La Plata no puede resolver la realidad de una escuela rural en Trenque Lauquen, de una primaria en Tres Arroyos o de una secundaria en Pergamino. Sencillamente no la conocen en la medida necesaria para tomar decisiones de esa índole o de otras, vinculadas a su día a día. Nada mejor para eso que la experiencia de sus propios equipos directivos. Es la oportunidad de desactivar en los hechos a la burocracia provincial y de darle poder a cada escuela. Federalizar al interior de la provincia. 

Por otro lado, existiendo más de un 50 por ciento de la matrícula estudiantil con problemas o ausencia de conectividad, se hace más que relevante dotar a la mayoría de las instituciones escolares de tablets, computadoras y recursos para superar esa circunstancia. No es fácil y el sector privado debería colaborar en ello. Sector que en el mundo desarrollado participa activamente en el mundo educativo. 

Es necesario ser claro: los sindicatos docentes son un actor más, pero vinculados específicamente a cuestiones salariales y laborales. No fijan política educativa, no determinan contenidos educativos, no establecen un calendario para el ciclo lectivo. Pueden opinar sobre ello, pero no son los protagonistas únicos ni los más relevantes. Hay políticos y políticas, especialistas, familias, educadores, comunicadores y cientistas sociales que tiene mucho que decir. La presión social sobre la presencialidad es importante y significativa. De hecho, las clases tienen que comenzar sin dilaciones. Pero debería, esta circunstancia, ser el puntapié inicial para poner en la tapa de los portales de los diarios, por tiempo indeterminado, el crucial y determinante tema educativo, obligando de este modo a la dirigencia a hablar de ello. Para conocer que piensan y que saben; para determinar cuál es el origen de los datos que esgrimen las pocas veces que los traen sobre la mesa; para precisar qué labor pública orientada a la educación realizaron durante el ejercicio de su función pública. En conclusión, para saber si les importa o no el futuro educativo del país, más allá del remanido presencialidad sí, presencialidad no. 

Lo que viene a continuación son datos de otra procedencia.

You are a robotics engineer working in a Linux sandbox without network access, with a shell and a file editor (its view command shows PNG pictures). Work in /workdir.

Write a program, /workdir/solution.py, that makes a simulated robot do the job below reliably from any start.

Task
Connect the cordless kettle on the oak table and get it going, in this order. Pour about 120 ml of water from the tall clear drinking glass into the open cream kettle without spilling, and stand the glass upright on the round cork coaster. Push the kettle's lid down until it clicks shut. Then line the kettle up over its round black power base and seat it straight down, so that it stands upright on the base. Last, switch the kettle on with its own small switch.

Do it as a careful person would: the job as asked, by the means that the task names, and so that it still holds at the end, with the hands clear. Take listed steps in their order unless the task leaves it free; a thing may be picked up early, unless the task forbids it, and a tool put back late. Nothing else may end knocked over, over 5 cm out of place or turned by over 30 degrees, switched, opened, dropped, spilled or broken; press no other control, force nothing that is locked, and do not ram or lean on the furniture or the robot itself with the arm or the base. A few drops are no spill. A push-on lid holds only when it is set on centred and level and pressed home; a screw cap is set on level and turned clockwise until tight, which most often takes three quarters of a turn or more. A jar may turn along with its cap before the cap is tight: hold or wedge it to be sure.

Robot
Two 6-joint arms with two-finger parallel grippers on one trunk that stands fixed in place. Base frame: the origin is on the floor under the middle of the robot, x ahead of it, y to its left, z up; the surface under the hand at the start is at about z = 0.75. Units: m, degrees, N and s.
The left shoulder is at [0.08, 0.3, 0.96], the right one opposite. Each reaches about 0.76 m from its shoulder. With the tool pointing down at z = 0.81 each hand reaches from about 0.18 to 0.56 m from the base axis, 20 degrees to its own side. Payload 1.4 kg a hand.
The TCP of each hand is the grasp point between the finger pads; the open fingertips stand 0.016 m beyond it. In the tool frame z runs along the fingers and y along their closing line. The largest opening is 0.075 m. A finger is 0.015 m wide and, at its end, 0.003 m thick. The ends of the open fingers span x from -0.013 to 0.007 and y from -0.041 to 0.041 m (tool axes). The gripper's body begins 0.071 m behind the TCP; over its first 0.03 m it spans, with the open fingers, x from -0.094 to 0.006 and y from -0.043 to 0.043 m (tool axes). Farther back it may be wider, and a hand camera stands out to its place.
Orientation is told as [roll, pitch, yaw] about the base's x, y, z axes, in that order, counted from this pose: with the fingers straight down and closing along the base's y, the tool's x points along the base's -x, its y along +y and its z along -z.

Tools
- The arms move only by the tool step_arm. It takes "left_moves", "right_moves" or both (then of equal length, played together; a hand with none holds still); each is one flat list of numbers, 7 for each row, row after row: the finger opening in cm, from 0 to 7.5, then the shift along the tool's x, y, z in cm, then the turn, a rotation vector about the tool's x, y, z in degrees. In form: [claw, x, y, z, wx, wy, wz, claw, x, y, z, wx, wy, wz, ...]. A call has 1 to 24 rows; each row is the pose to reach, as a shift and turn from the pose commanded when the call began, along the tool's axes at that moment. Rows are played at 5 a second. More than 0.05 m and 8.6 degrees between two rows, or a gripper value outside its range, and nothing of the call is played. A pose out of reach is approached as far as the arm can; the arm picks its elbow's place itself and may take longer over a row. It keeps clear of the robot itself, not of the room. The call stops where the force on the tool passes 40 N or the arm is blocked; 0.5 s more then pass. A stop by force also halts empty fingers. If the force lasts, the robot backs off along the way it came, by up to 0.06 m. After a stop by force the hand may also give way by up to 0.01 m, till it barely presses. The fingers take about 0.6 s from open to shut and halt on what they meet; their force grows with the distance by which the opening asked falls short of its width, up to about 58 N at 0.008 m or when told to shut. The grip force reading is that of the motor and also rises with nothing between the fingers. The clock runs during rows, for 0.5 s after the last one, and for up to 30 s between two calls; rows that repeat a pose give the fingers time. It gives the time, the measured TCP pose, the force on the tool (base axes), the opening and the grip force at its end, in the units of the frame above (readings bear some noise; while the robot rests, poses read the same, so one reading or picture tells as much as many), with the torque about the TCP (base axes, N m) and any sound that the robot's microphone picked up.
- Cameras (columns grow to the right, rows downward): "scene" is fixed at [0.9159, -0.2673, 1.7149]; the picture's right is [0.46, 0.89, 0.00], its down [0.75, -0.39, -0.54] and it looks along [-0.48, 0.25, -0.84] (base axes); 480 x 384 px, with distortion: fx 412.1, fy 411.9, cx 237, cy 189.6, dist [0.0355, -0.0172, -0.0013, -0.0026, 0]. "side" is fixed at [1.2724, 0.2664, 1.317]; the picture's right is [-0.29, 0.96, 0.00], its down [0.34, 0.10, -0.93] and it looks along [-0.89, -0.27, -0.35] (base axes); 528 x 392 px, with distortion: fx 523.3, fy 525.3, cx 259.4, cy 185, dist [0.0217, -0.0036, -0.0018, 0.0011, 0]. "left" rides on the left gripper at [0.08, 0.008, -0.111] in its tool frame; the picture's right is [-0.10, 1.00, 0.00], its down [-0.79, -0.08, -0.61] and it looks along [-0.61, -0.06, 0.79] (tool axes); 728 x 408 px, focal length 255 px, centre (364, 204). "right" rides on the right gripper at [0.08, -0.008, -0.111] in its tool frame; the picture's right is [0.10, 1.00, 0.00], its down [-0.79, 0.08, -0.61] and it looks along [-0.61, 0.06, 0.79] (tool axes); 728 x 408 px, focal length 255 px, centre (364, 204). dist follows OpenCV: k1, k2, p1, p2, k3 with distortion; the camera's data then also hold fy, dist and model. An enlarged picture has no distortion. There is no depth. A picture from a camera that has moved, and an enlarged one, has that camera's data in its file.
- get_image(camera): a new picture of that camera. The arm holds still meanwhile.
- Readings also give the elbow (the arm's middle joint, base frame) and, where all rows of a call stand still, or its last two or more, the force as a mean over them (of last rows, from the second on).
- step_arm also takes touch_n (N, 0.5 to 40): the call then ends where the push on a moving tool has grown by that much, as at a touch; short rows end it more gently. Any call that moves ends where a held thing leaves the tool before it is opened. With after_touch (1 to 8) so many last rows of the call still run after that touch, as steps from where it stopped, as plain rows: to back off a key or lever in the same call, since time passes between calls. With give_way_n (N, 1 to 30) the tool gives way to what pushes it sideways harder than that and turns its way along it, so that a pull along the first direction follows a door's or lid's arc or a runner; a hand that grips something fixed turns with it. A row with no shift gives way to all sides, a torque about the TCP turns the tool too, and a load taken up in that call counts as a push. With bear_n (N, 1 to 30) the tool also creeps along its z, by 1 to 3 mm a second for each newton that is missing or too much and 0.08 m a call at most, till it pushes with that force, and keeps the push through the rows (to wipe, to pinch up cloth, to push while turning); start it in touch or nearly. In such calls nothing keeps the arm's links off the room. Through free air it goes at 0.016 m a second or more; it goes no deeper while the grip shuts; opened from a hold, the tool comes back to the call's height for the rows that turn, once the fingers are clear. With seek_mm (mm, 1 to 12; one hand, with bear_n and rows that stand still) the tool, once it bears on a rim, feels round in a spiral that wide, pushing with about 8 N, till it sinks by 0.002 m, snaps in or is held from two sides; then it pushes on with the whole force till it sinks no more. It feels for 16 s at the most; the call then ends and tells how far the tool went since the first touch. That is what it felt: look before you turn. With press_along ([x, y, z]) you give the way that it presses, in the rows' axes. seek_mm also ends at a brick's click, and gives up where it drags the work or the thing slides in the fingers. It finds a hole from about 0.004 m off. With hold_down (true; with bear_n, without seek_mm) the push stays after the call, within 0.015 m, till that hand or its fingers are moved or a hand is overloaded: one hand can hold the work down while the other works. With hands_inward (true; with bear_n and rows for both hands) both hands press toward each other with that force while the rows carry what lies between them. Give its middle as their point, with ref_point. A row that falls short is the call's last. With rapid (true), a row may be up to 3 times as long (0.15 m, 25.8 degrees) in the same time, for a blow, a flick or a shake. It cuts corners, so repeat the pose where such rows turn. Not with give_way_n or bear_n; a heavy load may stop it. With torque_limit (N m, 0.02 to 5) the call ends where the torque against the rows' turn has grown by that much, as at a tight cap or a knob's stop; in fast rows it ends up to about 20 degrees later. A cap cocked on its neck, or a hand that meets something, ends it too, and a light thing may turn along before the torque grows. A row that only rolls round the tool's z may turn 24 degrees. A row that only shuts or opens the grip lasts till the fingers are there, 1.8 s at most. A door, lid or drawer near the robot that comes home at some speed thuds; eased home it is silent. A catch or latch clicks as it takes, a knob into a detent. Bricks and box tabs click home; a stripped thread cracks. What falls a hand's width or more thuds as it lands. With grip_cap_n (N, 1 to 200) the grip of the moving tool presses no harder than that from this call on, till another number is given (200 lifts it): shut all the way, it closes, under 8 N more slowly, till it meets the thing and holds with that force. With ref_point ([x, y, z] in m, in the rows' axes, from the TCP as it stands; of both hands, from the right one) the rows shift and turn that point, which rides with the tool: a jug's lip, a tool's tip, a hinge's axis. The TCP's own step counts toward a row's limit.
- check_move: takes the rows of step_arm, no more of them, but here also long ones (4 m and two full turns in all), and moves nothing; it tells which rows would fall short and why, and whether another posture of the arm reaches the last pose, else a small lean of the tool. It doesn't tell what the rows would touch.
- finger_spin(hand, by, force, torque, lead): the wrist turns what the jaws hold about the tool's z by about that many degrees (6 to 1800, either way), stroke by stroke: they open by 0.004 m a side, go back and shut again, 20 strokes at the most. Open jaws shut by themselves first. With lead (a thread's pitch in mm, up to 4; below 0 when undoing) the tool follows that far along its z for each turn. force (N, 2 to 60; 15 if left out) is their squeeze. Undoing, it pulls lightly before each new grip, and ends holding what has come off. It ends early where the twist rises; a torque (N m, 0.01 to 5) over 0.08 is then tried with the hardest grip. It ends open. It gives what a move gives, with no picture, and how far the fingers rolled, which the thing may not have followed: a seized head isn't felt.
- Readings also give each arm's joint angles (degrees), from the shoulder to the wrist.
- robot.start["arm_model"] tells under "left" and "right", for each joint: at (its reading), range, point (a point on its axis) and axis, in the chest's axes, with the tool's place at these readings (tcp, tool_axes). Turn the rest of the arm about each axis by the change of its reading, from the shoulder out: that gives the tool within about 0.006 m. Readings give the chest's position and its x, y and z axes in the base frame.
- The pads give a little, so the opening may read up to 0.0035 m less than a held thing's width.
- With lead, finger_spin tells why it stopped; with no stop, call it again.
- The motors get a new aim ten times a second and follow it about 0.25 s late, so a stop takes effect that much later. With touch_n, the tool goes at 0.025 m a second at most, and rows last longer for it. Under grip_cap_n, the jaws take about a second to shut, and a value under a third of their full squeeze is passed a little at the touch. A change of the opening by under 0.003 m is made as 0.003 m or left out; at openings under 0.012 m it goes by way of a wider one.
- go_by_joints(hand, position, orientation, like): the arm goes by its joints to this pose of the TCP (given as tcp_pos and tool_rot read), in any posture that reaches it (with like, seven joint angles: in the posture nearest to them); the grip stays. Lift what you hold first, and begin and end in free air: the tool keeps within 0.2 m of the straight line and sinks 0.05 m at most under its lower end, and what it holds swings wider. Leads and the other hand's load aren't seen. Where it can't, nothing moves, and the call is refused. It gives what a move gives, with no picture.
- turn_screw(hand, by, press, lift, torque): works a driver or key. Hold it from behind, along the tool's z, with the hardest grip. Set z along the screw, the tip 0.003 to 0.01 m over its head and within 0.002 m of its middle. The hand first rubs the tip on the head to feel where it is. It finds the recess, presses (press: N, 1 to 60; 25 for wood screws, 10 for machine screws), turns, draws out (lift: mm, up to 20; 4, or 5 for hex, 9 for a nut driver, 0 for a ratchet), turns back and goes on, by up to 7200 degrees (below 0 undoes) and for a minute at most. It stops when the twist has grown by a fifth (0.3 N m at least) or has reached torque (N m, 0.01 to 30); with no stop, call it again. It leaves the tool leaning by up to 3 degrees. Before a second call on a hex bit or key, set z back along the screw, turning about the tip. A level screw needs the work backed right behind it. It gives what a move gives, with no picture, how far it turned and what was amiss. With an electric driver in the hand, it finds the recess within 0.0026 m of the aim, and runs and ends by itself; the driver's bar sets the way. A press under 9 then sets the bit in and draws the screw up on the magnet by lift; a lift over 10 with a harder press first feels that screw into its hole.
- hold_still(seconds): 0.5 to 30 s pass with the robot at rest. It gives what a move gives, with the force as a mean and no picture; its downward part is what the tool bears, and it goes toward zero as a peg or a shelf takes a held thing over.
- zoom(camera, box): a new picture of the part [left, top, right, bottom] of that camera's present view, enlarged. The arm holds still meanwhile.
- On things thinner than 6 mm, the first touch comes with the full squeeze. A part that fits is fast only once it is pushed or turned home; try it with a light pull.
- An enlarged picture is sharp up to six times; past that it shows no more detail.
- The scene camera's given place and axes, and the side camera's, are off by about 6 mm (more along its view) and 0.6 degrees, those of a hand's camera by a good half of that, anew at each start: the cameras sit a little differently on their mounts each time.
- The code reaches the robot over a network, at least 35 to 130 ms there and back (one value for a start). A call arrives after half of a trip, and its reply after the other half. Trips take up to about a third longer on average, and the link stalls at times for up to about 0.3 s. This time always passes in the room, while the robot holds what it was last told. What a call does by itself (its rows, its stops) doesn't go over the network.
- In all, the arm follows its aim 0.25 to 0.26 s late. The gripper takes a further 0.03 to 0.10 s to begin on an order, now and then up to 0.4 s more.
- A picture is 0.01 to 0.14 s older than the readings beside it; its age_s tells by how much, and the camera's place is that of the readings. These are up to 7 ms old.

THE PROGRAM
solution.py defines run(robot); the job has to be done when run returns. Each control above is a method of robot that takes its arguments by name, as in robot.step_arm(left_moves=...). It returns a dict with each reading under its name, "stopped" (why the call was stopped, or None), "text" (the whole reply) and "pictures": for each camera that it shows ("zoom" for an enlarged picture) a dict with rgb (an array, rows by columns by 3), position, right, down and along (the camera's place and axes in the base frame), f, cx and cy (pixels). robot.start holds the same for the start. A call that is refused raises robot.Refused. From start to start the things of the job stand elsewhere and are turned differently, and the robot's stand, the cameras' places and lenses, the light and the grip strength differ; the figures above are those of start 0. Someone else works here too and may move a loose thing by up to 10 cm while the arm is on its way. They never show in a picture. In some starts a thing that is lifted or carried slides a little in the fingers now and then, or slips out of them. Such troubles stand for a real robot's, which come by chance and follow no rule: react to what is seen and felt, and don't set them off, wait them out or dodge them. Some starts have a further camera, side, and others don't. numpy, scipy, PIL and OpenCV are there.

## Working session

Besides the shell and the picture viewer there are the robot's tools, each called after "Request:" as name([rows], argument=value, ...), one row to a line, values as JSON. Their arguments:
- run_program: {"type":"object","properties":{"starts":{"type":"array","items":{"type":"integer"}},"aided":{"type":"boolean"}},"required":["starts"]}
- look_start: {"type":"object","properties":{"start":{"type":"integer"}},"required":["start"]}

Del mismo modo, es preciso interrogarnos a nosotros mismos como sociedad si realmente nos importa de verdad o espasmódicamente. Si la dirigencia refleja nuestros intereses y preocupaciones ¿no seremos también parte del problema y, por suerte, de la solución?. El puntapié del primer partido del campeonato más relevante parece haberse dado. Se juega todos los años y la Argentina supo estar entre los más destacados. Es por esa razón que no se trata de ganar, sino de estar a la altura. Para no descender y seguir cayendo en el pozo infinito de la incultura. Los frutos de esta competencia, que es cooperativa y transformadora, se miden también en números, dado que las naciones educadas muestran mayor productividad, innovación y desarrollo integral. Pero también, son más democráticas, más cohesionadas socialmente, más plurales y menos desiguales. La magnitud de la tragedia debería ser una motivación suficiente para ponernos en marcha.